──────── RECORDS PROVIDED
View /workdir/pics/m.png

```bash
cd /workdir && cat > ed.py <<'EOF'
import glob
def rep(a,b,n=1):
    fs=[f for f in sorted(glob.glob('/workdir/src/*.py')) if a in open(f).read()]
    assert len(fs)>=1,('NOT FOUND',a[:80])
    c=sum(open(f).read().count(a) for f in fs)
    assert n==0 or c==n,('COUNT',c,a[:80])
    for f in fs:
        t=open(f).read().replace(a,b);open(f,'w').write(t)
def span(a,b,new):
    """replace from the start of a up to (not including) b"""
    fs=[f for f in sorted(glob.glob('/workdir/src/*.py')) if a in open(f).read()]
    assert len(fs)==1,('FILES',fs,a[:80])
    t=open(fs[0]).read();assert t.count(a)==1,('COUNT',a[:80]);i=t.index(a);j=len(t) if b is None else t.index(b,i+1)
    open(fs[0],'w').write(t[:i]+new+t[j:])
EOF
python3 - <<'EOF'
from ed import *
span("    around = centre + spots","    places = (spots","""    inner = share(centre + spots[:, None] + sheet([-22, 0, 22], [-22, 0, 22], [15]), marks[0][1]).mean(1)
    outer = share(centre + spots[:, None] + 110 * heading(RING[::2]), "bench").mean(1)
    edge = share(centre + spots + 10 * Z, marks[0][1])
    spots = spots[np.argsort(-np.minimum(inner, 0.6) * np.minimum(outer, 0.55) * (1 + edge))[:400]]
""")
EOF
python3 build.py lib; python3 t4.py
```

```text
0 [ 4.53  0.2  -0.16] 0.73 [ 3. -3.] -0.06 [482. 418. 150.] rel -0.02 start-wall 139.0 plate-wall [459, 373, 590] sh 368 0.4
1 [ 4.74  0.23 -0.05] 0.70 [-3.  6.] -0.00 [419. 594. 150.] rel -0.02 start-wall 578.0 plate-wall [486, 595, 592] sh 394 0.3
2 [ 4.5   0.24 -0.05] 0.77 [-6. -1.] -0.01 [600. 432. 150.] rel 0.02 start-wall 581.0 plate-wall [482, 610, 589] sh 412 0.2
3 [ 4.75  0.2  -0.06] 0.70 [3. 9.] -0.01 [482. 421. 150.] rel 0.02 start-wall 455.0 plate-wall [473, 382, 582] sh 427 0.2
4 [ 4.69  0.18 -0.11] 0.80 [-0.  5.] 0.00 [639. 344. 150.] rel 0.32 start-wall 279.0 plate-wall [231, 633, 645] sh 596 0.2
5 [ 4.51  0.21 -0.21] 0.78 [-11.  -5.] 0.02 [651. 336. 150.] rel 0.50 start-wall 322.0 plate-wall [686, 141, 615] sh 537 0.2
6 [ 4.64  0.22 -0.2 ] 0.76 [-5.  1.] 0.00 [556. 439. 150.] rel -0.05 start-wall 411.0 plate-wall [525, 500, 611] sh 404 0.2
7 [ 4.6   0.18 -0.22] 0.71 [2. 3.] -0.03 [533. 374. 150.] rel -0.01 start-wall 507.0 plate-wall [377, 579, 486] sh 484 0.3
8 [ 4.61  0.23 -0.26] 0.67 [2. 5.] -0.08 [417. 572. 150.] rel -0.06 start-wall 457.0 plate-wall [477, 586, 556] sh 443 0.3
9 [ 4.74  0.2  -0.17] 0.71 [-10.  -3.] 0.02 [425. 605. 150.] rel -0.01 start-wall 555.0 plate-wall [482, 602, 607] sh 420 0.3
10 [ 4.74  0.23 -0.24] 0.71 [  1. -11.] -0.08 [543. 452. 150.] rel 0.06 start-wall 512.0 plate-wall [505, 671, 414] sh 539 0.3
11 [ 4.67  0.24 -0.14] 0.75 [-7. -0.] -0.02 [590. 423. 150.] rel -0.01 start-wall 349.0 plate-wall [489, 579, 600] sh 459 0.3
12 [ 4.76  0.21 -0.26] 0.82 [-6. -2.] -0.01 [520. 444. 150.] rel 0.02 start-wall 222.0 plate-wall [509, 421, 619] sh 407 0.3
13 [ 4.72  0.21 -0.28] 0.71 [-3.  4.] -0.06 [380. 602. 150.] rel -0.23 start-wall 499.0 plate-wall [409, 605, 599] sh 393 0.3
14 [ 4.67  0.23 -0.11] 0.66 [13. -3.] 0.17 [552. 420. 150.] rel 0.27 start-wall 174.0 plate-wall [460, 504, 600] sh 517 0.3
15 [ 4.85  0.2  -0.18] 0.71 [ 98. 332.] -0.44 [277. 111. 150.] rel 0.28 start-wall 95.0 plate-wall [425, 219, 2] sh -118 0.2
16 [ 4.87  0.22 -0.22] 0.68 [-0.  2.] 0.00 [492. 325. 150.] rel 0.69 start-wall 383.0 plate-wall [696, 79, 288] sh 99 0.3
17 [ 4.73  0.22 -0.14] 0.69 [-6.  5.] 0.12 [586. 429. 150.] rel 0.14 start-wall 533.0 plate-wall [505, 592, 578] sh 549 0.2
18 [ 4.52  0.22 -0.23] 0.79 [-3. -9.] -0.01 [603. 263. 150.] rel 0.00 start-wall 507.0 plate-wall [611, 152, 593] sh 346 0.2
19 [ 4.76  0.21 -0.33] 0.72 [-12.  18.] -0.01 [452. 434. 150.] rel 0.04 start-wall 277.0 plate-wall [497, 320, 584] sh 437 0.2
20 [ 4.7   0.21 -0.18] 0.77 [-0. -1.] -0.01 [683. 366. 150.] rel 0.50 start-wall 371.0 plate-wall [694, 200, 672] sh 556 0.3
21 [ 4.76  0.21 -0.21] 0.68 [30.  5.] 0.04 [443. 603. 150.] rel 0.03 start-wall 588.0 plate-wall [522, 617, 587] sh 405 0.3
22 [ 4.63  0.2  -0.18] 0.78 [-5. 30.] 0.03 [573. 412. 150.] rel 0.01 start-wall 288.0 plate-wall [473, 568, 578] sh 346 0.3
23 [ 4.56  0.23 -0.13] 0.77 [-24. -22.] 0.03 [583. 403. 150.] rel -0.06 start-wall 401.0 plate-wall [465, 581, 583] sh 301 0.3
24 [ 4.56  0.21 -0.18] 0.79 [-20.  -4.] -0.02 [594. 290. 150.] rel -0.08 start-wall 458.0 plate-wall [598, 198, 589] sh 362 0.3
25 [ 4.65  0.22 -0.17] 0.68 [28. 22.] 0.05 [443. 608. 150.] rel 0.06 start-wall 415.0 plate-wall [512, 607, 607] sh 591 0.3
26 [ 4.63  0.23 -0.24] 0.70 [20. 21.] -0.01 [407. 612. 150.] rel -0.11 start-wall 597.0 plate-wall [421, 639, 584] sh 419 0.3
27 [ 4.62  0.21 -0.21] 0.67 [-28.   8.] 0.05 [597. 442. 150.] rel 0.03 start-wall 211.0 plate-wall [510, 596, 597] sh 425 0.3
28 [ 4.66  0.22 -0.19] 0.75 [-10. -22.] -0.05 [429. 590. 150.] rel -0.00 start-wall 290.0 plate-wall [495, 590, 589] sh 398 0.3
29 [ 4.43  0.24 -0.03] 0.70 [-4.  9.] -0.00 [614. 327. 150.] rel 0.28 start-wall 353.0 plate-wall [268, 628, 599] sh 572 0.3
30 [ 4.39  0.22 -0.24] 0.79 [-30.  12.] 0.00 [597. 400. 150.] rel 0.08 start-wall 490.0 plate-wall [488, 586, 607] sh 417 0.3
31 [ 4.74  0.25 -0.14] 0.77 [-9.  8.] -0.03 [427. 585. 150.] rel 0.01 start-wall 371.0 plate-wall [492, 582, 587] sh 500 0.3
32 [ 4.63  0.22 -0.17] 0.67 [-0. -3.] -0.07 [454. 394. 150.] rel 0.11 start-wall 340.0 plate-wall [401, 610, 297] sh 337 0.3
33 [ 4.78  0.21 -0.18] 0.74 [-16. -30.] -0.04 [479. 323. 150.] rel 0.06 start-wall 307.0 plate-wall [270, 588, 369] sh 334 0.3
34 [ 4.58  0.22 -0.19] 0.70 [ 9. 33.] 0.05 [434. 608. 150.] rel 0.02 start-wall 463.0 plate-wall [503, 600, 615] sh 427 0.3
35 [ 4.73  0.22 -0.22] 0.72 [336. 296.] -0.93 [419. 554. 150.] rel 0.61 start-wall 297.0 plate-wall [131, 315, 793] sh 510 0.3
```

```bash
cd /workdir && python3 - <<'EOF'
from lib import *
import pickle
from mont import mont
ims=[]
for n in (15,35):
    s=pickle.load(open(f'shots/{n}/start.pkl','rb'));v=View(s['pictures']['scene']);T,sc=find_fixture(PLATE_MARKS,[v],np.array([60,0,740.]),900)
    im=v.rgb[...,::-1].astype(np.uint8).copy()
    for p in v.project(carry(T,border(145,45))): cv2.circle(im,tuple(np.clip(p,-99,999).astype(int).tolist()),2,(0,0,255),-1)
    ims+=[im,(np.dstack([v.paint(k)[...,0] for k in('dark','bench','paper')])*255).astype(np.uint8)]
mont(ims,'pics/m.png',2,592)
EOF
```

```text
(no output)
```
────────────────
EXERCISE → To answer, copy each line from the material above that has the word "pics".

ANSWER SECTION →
View /workdir/pics/m.png
mont(ims,'pics/m.png',2,592)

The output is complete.